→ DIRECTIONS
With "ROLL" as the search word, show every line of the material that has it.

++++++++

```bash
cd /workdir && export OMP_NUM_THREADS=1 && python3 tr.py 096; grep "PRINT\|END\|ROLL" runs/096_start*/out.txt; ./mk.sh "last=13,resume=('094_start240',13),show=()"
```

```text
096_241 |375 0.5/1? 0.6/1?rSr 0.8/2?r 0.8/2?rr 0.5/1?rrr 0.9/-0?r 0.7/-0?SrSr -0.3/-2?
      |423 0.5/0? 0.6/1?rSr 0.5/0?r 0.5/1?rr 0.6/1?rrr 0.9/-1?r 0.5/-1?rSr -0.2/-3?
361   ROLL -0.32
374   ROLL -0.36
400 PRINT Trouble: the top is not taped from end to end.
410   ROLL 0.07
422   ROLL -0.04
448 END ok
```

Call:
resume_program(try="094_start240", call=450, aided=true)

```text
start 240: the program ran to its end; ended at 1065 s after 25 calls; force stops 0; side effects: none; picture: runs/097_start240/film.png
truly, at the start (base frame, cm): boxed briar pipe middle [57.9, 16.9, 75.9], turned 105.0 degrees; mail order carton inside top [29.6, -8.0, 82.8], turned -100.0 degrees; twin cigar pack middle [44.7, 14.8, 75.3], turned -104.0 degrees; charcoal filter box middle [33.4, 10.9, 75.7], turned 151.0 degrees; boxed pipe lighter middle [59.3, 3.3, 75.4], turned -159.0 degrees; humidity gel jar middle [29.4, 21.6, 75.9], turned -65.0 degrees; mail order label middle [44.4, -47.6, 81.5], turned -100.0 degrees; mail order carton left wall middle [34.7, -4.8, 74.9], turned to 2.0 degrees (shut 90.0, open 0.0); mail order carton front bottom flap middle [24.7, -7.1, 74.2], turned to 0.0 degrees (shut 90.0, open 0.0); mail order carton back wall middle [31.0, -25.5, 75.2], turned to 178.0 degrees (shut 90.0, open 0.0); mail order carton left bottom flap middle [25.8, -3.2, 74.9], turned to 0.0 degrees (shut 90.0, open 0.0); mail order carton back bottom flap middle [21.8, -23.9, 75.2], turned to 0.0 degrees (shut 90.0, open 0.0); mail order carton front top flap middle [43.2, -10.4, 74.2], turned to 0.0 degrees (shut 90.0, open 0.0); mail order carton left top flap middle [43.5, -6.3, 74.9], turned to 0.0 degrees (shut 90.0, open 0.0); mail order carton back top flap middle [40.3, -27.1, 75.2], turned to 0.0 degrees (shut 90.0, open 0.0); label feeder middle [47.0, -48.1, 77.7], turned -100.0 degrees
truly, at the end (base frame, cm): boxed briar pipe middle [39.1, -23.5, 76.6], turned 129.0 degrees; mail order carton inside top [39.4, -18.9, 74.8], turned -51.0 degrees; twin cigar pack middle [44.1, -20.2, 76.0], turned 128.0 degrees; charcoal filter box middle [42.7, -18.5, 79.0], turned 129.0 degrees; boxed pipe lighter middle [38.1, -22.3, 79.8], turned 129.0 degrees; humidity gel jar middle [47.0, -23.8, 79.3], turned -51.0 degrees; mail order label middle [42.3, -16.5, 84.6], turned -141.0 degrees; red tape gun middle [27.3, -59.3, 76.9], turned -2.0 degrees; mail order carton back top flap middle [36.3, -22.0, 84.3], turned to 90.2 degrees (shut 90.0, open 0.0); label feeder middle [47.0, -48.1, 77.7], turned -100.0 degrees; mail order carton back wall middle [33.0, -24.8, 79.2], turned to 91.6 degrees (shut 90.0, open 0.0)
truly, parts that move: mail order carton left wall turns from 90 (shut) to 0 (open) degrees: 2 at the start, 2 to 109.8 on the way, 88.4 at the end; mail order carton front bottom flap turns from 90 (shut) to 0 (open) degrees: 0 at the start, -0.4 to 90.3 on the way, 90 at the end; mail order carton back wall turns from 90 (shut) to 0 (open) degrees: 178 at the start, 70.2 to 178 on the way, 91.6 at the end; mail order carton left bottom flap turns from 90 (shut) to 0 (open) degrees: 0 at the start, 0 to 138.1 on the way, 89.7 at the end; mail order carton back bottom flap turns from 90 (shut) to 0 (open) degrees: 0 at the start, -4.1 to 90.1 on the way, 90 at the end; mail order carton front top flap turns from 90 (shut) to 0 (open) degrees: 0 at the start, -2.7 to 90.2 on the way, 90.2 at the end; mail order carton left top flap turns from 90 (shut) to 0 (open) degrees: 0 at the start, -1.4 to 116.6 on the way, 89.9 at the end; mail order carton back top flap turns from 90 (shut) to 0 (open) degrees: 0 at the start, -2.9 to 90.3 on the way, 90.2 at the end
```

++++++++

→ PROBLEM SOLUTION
cd /workdir && export OMP_NUM_THREADS=1 && python3 tr.py 096; grep "PRINT\|END\|ROLL" runs/096_start*/out.txt; ./mk.sh "last=13,resume=('094_start240',13),show=()"
361   ROLL -0.32
374   ROLL -0.36
410   ROLL 0.07
422   ROLL -0.04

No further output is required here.